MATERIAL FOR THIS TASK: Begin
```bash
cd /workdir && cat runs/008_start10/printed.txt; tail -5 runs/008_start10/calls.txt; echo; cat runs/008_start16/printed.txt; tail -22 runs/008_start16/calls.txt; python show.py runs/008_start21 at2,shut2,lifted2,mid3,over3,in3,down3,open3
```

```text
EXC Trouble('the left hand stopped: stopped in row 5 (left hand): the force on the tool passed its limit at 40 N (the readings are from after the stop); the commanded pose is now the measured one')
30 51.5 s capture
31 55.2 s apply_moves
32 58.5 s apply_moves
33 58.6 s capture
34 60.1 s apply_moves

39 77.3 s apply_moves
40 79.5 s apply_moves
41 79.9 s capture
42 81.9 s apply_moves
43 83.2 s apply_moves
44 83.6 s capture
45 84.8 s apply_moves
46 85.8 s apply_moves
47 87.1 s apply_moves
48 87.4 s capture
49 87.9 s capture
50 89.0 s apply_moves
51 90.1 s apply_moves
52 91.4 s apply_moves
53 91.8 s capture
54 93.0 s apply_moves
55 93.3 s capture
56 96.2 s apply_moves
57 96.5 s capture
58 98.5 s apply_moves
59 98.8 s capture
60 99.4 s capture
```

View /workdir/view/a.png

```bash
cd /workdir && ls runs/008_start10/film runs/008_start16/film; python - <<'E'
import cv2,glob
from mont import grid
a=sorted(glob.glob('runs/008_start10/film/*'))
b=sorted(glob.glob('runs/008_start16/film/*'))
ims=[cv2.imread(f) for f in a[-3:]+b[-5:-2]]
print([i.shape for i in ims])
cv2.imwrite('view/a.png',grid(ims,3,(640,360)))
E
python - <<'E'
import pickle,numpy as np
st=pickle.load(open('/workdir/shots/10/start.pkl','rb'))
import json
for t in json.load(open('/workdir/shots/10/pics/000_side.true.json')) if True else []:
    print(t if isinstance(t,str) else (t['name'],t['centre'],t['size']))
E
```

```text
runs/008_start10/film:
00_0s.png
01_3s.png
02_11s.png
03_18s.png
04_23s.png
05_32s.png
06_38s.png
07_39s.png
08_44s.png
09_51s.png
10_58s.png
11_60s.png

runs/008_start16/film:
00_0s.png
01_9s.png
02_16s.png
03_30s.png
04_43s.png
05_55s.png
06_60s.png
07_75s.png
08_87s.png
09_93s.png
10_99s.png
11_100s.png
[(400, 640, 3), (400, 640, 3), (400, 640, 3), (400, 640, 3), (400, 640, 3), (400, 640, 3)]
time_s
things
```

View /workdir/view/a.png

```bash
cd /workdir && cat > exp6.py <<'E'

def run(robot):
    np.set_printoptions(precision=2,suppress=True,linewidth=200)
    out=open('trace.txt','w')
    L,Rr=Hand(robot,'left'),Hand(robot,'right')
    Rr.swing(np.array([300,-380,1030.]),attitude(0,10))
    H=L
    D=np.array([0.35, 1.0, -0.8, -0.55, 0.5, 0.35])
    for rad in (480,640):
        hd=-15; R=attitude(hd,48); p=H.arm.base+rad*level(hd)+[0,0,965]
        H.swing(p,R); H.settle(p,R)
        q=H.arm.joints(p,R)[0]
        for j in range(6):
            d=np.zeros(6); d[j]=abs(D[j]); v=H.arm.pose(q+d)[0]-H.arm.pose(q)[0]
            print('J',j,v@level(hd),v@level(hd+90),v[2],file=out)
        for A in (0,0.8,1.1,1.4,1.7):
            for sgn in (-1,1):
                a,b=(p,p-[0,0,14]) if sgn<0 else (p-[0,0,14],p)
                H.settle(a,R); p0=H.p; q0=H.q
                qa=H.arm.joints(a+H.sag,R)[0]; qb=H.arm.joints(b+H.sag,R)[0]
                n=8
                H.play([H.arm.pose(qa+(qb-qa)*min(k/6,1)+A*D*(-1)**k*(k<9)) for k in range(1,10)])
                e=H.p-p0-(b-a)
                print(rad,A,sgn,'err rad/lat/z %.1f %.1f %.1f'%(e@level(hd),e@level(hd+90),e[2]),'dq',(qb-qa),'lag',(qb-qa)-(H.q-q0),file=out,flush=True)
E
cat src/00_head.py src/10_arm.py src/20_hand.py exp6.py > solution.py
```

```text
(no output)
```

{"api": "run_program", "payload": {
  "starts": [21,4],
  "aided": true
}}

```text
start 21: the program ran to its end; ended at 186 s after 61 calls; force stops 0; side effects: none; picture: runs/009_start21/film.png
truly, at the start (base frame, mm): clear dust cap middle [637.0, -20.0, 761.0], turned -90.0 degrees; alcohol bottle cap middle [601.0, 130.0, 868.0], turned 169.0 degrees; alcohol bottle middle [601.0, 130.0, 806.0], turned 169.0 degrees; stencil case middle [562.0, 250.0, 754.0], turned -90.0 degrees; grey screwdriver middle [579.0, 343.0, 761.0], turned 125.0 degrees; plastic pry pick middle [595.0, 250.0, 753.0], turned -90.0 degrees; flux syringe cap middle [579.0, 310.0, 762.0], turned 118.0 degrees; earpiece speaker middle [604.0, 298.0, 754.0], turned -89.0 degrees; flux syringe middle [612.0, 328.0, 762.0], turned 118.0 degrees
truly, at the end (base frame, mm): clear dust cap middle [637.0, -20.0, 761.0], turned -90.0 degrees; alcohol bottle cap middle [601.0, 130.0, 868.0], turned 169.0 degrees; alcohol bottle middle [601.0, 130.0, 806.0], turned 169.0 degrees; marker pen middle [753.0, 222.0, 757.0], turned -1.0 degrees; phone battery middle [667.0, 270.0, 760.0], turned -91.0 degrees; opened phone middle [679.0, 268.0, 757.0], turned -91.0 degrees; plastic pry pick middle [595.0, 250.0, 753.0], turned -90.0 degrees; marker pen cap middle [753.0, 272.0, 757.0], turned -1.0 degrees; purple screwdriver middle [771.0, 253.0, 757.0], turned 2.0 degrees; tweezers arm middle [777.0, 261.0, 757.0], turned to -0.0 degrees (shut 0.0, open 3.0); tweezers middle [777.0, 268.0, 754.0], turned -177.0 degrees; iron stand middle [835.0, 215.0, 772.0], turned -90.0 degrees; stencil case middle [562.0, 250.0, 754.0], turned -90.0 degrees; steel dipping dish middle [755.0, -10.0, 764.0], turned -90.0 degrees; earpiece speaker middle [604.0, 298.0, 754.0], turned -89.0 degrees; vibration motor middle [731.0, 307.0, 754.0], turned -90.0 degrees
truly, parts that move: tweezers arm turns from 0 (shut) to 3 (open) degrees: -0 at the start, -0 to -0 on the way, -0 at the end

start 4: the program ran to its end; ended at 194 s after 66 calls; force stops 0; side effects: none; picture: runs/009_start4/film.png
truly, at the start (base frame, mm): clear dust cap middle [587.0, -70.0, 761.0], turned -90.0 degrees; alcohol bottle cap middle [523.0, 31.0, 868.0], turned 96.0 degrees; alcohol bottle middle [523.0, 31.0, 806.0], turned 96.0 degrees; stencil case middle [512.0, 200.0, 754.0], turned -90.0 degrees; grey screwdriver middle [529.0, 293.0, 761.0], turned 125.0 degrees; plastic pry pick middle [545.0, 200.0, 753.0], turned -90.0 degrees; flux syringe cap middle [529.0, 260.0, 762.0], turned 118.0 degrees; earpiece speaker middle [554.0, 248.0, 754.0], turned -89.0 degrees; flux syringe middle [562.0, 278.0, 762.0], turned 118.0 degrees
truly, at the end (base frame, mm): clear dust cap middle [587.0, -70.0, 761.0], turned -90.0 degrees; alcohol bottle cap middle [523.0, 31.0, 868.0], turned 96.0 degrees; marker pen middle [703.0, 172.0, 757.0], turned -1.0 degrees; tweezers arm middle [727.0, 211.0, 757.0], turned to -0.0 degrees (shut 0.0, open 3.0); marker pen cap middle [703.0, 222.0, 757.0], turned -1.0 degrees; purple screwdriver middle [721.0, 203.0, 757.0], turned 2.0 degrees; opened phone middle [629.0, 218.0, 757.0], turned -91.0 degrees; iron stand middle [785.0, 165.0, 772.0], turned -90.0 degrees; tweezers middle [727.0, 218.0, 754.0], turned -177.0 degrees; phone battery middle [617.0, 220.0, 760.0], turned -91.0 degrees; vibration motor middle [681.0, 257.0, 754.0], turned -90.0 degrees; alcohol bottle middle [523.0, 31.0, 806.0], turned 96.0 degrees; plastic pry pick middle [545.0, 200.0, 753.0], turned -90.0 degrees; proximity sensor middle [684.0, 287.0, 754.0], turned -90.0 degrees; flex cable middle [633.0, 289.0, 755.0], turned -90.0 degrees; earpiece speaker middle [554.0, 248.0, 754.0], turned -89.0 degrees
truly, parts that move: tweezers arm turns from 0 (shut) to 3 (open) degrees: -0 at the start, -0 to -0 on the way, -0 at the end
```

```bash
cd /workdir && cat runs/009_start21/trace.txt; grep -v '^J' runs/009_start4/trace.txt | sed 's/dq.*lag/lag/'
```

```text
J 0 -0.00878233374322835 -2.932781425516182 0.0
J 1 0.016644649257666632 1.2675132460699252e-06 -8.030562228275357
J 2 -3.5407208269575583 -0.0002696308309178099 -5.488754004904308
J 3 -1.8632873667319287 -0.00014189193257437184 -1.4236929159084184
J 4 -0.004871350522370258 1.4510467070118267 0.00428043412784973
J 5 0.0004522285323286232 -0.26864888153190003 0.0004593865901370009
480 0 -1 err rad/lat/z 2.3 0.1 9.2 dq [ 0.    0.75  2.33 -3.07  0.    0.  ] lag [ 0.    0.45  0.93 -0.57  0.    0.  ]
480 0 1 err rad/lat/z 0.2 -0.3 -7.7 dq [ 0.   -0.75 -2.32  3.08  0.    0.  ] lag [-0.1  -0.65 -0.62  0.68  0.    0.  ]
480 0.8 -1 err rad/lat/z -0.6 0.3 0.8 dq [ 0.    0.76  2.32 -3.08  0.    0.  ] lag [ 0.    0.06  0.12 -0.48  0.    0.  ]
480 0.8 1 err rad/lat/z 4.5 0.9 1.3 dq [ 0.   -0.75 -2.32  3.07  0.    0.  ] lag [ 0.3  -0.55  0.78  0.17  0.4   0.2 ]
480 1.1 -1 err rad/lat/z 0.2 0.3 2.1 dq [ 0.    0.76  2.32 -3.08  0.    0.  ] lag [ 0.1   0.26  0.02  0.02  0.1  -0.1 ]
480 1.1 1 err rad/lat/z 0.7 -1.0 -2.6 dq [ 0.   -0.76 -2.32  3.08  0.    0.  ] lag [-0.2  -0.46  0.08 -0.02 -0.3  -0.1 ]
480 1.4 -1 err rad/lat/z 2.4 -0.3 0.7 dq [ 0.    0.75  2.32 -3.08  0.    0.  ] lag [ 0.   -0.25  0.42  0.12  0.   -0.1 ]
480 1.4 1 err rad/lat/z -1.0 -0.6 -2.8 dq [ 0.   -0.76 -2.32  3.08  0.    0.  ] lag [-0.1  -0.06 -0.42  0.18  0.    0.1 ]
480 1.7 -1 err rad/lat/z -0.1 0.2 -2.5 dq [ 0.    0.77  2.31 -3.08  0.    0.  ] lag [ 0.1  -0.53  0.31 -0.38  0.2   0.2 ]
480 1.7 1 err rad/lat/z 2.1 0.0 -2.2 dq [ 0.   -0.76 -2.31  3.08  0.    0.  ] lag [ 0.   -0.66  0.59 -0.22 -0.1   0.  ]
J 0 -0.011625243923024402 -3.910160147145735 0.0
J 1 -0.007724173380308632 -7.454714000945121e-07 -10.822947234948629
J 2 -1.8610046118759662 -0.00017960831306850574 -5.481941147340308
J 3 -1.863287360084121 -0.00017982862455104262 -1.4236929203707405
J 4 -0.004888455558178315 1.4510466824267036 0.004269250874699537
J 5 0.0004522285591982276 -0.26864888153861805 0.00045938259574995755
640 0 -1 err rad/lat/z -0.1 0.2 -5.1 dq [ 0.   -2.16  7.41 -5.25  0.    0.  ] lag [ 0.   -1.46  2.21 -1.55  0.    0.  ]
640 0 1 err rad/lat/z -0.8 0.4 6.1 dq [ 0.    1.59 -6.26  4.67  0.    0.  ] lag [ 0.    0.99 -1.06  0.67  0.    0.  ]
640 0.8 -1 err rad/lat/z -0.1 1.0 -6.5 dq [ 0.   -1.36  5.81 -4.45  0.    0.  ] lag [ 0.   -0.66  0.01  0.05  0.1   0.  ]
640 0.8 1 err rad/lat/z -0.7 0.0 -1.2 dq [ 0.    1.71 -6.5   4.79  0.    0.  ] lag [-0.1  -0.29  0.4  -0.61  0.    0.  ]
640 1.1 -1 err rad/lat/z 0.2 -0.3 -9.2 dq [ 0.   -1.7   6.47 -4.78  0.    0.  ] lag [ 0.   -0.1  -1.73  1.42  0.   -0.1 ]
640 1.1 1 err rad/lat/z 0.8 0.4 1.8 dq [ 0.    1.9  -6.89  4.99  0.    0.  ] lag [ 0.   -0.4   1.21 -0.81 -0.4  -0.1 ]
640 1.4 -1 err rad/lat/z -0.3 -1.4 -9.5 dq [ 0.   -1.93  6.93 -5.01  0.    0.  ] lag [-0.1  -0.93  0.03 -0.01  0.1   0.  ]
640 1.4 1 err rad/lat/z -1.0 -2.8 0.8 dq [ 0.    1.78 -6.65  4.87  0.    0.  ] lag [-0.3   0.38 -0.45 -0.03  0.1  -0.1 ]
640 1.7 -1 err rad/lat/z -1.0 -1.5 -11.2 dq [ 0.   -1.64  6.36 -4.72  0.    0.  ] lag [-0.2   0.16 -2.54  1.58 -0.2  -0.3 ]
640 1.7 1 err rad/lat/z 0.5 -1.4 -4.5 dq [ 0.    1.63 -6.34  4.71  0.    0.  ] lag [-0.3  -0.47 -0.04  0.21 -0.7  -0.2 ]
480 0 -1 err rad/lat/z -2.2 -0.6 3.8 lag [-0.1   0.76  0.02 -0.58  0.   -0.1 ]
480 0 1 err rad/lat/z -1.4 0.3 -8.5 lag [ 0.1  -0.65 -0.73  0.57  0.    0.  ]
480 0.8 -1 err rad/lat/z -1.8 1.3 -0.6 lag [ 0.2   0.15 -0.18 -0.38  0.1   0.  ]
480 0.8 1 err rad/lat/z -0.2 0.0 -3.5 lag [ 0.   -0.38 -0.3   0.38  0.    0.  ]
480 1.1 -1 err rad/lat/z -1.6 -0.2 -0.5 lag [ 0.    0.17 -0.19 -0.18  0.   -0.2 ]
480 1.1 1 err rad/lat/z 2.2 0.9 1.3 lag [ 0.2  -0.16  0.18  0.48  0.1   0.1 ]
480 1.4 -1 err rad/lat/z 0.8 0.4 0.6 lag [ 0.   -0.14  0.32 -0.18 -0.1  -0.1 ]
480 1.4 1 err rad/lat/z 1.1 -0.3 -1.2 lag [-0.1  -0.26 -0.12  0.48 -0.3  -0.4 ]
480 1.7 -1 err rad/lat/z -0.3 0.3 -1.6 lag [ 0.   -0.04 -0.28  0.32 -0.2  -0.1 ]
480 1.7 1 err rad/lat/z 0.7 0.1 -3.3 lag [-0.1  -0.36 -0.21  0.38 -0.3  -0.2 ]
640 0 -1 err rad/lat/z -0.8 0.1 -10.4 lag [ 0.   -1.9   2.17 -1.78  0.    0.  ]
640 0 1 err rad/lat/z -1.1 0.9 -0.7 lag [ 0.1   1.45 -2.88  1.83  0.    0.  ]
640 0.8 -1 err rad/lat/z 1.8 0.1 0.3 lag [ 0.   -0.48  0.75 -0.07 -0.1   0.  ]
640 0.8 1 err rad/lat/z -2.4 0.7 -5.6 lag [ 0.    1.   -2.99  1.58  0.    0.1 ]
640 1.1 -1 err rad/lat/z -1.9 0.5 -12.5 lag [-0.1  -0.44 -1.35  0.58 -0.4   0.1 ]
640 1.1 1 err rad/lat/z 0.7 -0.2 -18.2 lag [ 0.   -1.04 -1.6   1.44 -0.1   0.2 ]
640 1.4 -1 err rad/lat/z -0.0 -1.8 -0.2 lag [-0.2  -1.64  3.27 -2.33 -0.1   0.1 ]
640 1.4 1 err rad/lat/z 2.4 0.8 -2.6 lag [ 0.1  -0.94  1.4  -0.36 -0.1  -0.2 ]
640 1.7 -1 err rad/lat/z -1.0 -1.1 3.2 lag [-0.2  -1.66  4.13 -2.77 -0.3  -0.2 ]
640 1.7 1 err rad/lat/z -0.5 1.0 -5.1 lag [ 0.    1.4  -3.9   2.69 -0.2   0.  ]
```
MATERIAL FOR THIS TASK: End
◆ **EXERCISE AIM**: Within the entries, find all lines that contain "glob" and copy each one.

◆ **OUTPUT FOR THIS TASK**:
import cv2,glob
a=sorted(glob.glob('runs/008_start10/film/*'))
b=sorted(glob.glob('runs/008_start16/film/*'))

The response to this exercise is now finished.